Blast from the past
The Remains, the Lost, and Volcano Suns
Cellars by Starlight by Brett Milano
Barry Tashian has an important message for any old fans who might be coming to
see his band the Remains reunite next weekend: he promises to get you home at a
respectable hour. "A lot of the people that knew us . . . I
don't know how many are still around," he ponders from his current home in
Nashville. "If they're my age, they may be more prone to sitting at home. So
it's not going to be a real late night. I want people to know we won't be on at
midnight or anything. We'll probably be starting no later than 10."

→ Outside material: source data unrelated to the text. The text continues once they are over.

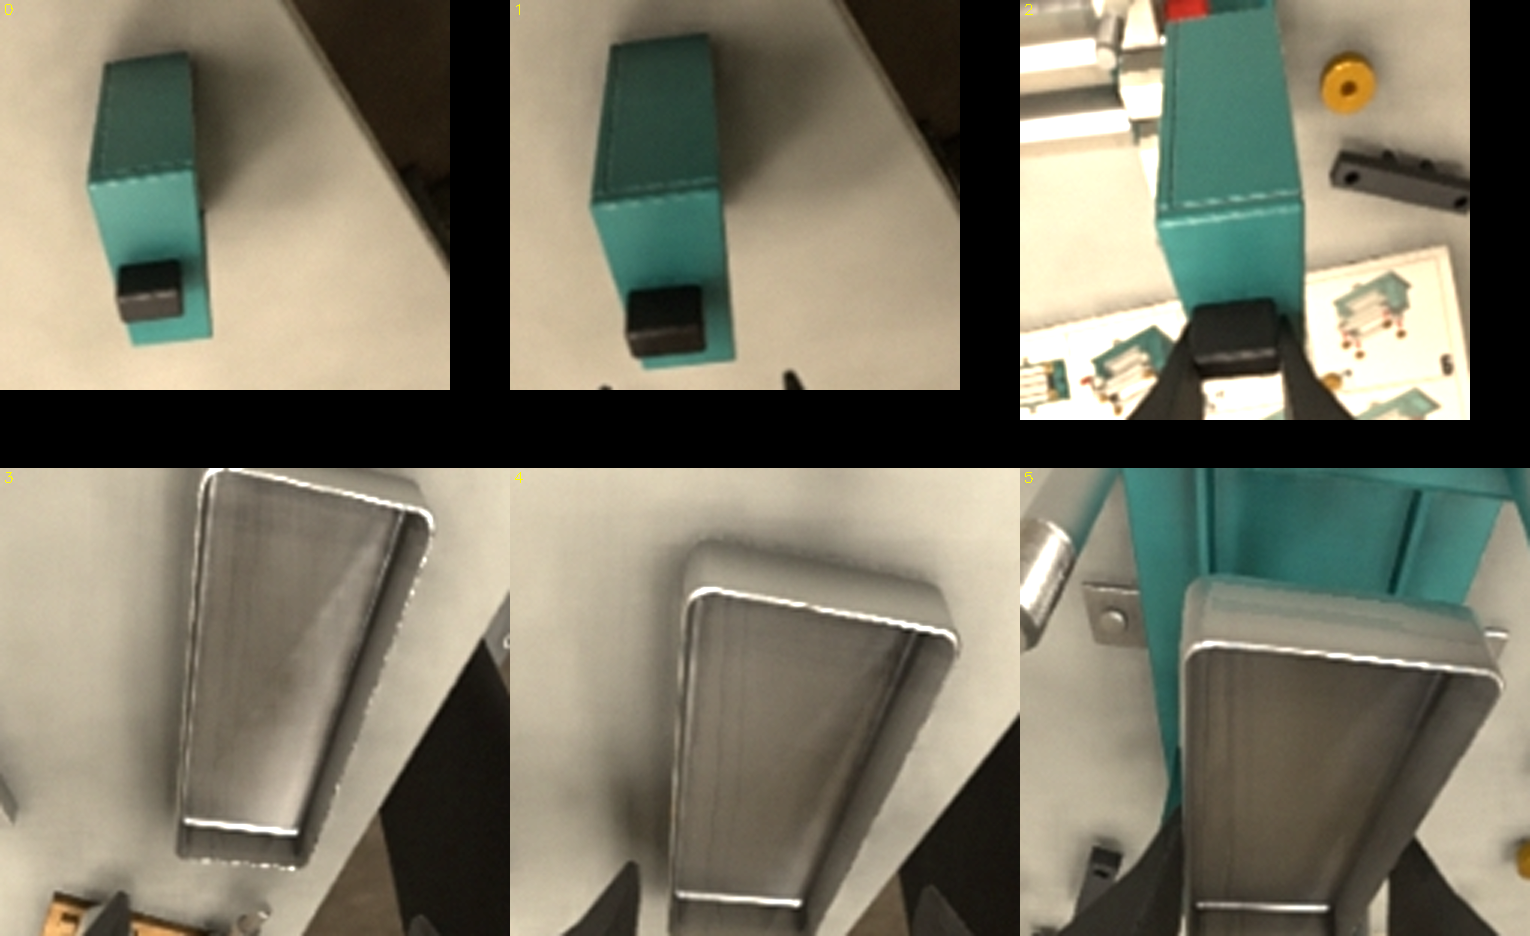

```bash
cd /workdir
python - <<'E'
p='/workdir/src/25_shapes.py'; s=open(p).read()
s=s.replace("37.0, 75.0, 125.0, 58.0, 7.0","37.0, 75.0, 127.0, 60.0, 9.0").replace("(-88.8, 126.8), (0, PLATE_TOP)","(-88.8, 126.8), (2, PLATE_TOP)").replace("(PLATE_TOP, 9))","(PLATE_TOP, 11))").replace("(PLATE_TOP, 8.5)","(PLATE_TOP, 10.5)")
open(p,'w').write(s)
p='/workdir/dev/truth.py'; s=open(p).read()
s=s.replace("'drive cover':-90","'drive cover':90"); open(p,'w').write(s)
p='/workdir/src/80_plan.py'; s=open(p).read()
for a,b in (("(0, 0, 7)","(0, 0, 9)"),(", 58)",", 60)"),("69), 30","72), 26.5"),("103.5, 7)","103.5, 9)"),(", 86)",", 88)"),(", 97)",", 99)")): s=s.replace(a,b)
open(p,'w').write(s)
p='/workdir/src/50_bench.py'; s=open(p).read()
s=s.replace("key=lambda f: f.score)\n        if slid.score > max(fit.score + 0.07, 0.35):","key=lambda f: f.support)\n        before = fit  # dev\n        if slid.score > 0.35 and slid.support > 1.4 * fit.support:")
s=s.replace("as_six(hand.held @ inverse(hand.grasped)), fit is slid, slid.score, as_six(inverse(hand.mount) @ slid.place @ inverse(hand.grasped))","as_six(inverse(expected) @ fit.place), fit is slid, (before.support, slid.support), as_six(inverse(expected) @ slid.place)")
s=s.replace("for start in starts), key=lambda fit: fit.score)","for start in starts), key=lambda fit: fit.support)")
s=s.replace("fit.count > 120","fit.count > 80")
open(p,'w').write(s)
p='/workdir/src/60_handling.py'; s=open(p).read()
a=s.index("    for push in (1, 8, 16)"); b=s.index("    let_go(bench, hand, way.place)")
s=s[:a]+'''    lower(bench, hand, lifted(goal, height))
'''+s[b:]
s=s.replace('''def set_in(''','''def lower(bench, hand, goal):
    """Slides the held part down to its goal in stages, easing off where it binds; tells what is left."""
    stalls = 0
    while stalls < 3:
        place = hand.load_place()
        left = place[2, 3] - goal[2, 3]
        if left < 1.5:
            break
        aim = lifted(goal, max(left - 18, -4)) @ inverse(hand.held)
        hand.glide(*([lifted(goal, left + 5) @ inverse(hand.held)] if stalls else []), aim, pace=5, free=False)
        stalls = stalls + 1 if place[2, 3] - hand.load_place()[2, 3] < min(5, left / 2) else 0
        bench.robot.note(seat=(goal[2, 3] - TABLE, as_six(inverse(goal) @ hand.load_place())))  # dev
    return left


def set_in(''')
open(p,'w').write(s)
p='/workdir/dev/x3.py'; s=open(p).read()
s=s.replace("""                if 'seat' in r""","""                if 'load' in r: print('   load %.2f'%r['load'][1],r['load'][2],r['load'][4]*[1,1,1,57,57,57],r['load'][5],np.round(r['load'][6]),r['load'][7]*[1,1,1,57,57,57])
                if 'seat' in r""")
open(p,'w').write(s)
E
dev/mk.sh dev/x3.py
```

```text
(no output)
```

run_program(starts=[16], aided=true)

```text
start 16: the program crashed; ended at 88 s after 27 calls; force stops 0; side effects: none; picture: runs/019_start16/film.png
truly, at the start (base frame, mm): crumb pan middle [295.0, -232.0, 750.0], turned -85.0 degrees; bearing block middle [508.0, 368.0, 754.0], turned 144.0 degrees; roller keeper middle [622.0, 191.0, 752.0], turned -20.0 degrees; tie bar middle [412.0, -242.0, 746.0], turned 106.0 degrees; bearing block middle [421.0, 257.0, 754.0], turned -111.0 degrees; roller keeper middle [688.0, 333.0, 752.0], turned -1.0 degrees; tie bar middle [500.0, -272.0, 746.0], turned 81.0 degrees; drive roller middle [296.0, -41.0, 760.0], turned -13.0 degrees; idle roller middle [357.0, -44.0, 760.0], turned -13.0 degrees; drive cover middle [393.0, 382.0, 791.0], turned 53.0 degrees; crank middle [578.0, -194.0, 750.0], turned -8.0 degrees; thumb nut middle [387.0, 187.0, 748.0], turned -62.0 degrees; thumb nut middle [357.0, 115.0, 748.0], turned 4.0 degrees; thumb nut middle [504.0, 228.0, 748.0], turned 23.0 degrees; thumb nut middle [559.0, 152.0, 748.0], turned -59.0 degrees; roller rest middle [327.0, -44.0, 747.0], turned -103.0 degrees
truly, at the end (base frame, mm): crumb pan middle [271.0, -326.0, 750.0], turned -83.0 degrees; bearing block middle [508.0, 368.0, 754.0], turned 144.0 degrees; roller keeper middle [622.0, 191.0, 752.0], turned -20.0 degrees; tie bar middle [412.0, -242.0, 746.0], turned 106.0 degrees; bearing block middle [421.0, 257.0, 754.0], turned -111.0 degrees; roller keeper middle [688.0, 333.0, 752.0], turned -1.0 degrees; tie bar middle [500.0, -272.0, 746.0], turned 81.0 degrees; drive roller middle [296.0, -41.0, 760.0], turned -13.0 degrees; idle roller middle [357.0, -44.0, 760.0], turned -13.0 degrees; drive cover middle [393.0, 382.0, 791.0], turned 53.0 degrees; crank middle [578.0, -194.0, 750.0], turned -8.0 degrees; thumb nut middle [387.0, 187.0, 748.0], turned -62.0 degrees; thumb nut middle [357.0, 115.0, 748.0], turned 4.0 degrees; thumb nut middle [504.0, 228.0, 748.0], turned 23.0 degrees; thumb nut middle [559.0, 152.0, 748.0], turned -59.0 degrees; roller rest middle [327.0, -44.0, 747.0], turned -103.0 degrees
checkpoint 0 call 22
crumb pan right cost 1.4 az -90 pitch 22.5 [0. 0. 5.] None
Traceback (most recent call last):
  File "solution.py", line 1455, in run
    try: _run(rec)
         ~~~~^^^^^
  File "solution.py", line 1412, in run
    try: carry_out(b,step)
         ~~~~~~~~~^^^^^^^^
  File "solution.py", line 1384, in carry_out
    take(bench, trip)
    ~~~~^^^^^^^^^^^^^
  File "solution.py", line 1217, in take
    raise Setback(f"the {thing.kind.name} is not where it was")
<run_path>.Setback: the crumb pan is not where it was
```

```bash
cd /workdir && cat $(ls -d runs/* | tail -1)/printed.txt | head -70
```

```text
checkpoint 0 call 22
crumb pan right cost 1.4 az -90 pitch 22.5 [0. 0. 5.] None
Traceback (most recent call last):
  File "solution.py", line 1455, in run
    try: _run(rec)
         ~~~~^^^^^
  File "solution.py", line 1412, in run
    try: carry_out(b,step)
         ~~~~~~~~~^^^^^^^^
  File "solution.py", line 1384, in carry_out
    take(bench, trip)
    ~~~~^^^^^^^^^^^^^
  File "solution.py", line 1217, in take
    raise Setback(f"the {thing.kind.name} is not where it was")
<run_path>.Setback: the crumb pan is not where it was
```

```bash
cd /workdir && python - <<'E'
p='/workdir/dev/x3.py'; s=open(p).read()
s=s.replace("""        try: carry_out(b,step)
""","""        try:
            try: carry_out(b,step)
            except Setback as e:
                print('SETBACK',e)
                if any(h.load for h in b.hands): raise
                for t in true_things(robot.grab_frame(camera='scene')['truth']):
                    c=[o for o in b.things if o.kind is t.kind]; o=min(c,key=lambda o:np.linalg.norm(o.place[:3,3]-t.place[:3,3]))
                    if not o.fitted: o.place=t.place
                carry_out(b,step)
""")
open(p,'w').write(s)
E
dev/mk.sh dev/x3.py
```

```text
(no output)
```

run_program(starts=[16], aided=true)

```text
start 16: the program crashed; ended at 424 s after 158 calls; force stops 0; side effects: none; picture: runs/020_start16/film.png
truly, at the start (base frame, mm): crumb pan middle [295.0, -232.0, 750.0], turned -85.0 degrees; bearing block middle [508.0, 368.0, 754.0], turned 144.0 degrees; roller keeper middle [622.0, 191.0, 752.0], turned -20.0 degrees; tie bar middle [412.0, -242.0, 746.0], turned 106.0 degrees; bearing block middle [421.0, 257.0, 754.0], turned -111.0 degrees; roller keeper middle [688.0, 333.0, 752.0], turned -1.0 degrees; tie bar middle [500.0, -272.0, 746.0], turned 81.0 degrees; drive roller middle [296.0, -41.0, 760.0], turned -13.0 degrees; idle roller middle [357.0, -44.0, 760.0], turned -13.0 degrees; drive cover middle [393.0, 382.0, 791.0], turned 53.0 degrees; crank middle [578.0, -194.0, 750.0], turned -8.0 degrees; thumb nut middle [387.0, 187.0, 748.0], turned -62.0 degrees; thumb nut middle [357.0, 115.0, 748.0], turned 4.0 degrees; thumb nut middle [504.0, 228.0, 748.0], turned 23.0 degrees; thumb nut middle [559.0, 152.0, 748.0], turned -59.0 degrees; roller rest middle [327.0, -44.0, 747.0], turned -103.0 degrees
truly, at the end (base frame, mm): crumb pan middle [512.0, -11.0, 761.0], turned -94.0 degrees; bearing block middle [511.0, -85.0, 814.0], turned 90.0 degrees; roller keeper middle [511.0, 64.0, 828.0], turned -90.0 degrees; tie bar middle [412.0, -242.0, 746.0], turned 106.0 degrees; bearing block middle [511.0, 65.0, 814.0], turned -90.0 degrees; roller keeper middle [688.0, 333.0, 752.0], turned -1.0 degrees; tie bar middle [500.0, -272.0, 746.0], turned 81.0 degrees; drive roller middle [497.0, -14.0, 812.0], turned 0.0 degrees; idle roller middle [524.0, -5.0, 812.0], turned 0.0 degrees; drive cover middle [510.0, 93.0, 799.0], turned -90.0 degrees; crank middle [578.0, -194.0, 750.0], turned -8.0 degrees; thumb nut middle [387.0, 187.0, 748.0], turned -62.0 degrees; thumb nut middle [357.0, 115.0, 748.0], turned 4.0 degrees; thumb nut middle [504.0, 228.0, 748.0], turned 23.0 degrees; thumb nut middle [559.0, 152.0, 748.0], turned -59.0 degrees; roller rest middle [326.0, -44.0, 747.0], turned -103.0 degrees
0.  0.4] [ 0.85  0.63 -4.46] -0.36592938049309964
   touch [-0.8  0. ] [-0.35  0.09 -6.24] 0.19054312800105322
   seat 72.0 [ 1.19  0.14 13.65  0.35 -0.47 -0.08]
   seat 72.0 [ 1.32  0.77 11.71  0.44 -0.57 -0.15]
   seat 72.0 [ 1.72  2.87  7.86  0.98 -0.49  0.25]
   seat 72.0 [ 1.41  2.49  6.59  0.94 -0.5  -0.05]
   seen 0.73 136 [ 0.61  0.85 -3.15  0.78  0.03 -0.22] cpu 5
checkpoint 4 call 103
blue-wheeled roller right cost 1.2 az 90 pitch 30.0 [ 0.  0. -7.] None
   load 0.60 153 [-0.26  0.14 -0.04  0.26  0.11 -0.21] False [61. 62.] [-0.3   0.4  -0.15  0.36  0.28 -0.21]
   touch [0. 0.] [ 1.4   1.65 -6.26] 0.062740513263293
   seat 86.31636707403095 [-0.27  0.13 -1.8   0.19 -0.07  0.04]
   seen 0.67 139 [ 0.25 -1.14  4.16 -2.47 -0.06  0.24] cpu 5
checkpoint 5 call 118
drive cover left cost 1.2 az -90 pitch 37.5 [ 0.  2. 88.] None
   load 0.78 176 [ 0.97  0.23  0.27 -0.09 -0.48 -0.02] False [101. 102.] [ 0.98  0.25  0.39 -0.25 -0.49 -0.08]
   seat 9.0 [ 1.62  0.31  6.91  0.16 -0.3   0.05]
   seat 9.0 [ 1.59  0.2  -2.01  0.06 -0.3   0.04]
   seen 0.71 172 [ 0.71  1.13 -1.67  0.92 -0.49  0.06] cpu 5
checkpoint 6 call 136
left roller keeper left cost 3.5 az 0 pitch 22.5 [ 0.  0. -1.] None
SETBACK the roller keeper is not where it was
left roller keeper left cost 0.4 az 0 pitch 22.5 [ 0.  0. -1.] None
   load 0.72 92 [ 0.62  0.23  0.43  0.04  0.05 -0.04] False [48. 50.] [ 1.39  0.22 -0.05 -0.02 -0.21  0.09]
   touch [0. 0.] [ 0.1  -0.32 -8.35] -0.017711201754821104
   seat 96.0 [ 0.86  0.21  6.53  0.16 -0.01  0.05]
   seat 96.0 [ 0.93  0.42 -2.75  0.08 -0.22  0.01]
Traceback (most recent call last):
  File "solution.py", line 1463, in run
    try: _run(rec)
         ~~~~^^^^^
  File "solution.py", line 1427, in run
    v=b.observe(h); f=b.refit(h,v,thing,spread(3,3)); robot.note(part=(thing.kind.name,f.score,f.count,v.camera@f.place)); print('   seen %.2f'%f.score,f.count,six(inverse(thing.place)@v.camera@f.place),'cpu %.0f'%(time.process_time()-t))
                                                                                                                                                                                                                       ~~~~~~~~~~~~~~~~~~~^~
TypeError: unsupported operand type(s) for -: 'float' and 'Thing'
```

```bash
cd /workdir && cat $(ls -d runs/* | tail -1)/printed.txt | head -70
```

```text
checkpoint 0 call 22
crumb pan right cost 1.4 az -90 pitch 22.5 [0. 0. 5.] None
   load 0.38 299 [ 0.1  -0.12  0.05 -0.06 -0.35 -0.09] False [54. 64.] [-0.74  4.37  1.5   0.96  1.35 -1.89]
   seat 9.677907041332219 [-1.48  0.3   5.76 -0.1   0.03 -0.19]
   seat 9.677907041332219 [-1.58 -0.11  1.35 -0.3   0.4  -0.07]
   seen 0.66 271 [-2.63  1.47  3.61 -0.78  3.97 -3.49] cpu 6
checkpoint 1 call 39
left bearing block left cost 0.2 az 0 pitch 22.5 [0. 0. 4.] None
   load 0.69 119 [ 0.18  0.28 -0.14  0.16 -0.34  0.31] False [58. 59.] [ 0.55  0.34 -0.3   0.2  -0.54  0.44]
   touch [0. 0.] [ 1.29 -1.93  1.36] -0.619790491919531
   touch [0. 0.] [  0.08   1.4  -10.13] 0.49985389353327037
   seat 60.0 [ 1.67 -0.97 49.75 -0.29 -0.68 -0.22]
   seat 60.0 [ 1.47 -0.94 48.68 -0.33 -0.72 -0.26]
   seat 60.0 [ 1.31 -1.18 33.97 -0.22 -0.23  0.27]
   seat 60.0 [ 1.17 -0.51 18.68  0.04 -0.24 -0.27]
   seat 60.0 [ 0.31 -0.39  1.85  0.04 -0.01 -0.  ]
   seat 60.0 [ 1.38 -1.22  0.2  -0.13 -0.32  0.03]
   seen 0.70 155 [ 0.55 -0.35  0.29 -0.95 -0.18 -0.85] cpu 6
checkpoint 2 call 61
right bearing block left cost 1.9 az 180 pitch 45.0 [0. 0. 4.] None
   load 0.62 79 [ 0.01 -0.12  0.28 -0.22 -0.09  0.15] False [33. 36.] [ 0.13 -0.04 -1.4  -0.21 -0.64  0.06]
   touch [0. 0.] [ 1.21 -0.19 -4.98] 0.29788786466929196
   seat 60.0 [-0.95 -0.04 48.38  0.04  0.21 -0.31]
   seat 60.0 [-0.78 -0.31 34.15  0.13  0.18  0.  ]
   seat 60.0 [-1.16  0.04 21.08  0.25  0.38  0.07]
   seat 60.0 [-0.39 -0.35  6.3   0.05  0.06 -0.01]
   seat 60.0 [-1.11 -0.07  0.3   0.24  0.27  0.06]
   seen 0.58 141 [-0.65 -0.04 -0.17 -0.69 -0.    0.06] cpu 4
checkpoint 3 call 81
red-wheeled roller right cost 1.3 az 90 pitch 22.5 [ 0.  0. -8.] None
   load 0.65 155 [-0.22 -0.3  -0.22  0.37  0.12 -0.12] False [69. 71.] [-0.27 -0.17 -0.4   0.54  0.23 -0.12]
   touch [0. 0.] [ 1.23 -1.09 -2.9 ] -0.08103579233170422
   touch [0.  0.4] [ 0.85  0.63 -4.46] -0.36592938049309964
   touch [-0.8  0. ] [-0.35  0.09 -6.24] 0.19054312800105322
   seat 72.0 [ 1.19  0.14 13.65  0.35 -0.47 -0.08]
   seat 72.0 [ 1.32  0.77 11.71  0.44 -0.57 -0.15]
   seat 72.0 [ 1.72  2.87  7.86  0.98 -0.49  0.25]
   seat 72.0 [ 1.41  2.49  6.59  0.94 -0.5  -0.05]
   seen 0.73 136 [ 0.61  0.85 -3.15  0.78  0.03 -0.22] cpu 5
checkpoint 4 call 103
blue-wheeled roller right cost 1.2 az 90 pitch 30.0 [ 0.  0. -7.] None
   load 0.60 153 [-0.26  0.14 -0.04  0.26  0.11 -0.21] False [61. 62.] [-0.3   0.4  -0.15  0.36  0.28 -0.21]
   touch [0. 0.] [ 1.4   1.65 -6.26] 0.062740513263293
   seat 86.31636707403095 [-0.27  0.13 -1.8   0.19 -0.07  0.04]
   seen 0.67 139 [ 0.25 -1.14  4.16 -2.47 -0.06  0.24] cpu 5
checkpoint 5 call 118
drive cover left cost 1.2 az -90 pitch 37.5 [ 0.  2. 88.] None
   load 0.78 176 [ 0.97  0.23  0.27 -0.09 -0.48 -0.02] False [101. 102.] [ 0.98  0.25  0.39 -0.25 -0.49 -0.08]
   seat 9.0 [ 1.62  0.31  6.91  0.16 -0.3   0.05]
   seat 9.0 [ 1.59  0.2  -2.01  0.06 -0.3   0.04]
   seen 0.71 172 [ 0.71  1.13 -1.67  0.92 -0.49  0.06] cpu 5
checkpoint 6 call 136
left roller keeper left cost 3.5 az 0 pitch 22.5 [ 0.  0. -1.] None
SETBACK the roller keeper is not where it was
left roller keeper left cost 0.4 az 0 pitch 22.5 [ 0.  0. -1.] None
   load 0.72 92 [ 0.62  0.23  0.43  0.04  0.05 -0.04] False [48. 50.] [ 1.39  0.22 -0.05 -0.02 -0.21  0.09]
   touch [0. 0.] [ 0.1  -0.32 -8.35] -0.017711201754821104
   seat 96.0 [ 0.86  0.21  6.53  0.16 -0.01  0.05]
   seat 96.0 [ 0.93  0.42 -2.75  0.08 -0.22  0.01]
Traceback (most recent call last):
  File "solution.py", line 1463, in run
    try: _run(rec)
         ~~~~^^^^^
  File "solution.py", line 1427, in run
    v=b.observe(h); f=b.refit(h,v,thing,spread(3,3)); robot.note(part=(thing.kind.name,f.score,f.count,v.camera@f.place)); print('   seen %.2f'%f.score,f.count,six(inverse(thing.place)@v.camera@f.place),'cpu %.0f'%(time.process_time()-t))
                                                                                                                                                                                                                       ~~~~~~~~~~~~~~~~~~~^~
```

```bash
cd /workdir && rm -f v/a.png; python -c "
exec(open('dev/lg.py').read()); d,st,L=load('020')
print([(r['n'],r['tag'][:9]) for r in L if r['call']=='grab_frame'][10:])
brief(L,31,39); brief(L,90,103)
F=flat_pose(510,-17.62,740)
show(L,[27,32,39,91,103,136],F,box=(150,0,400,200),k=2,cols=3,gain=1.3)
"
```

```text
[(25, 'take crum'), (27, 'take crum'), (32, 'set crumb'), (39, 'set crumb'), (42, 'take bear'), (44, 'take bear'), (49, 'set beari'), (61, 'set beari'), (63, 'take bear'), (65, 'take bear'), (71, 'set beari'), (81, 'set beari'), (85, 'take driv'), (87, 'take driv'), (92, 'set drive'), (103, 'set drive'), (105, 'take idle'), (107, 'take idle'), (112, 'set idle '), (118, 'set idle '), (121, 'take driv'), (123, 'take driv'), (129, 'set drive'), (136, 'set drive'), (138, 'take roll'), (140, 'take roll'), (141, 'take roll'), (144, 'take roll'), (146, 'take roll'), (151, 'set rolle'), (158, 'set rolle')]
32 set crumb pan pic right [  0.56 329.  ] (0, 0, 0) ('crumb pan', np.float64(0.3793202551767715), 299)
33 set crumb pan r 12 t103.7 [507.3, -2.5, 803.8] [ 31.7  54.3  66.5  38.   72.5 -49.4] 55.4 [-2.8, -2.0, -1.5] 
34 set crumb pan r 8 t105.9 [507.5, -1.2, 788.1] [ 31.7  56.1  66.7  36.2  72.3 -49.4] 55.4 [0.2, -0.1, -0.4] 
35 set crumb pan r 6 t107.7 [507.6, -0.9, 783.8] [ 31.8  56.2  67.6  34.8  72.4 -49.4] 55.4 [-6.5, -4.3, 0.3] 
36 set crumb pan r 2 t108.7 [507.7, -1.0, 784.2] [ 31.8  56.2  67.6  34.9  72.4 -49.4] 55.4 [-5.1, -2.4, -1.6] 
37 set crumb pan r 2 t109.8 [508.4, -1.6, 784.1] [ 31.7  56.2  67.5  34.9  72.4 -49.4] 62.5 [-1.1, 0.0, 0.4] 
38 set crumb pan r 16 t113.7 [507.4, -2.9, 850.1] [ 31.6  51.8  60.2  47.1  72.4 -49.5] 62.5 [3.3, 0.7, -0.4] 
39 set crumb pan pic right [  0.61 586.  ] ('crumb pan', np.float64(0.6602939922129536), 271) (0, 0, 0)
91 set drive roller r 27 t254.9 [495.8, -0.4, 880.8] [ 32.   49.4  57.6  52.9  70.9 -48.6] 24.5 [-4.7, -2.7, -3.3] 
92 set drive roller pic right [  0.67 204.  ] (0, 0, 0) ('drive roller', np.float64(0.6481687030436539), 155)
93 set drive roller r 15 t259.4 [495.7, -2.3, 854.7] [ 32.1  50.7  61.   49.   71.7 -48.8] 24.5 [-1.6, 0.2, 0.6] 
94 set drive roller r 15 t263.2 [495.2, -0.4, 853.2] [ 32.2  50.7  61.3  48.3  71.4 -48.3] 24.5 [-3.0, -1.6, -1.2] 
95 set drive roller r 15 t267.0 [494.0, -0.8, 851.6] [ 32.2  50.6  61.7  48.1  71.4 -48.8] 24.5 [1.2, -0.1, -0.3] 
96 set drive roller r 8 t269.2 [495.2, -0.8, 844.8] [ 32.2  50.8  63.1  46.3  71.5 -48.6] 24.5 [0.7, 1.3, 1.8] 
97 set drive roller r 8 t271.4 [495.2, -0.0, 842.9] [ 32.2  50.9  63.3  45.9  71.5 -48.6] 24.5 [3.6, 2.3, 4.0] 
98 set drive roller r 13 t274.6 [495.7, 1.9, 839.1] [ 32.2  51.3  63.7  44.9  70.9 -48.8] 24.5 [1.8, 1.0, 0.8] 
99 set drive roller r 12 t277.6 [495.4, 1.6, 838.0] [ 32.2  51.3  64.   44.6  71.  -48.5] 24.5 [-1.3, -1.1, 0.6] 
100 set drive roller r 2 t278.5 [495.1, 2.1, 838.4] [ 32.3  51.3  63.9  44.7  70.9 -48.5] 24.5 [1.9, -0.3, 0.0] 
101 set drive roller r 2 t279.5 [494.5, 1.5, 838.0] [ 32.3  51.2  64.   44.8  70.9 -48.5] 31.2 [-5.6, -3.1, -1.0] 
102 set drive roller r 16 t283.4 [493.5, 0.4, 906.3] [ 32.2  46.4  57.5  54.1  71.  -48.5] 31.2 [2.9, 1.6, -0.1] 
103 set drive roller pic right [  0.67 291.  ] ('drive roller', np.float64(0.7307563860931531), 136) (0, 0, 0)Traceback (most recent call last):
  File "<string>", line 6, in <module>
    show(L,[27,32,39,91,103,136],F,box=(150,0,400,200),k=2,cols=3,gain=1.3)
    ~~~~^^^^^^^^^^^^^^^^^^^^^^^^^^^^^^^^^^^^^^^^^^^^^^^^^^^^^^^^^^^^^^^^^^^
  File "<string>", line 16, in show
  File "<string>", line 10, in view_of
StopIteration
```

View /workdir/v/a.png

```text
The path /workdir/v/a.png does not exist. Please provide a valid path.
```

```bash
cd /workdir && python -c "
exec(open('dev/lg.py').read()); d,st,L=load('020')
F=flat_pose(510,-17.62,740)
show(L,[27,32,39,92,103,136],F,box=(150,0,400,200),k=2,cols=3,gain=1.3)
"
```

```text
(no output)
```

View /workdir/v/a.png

Such is the legacy of '60s punk rock, three decades later. During their
heyday, the Remains were a band more suited to staying out late and behaving
irresponsibly -- and Tashian's caveat aside, a few fans will probably be doing
just that when his band play the Paradise this Saturday (March 20), their first
local date in 30 years. The show kicks off a week when Boston's ghosts will
walk the earth. First the Remains share a bill with Willie Alexander's original
band the Lost, each outfit with its original line-up (the Rising Storm, an
Andover band who played everybody's high school in the '60s and apparently
never broke up, will open). The following Saturday (March 27), at the Middle
East, WMBR 88.1 FM's Pipeline live-music show will present an '80s dream
bill with the Volcano Suns, Busted Statues, Voodoo Dolls, the Titanics, and
Moving Targets -- none of whom has played in anywhere from seven years (Volcano
Suns) to seven months (the inexhaustible Titanics). The usual Boston attitude
toward reunion shows -- get cynical beforehand, then show up and have a blast
anyway -- will no doubt obtain.
Boston in the '60s tends to get a bad rap among rock historians, who point to
a cadre of truly bad psychedelic bands (Ultimate Spinach, Beacon Street Union,
Phluph) who were promoted during the ill-fated '68 "Bosstown Sound" hype. True
enough, but the real action took place a couple years earlier, when the Remains
and the Lost laid the groundwork for all the punk rock that was to follow here.
Both had national releases (on Columbia and Capitol, respectively), both got
within spitting distance of success -- most famously when the Remains opened a
Beatles tour. And their respective frontmen are now a real study in opposites.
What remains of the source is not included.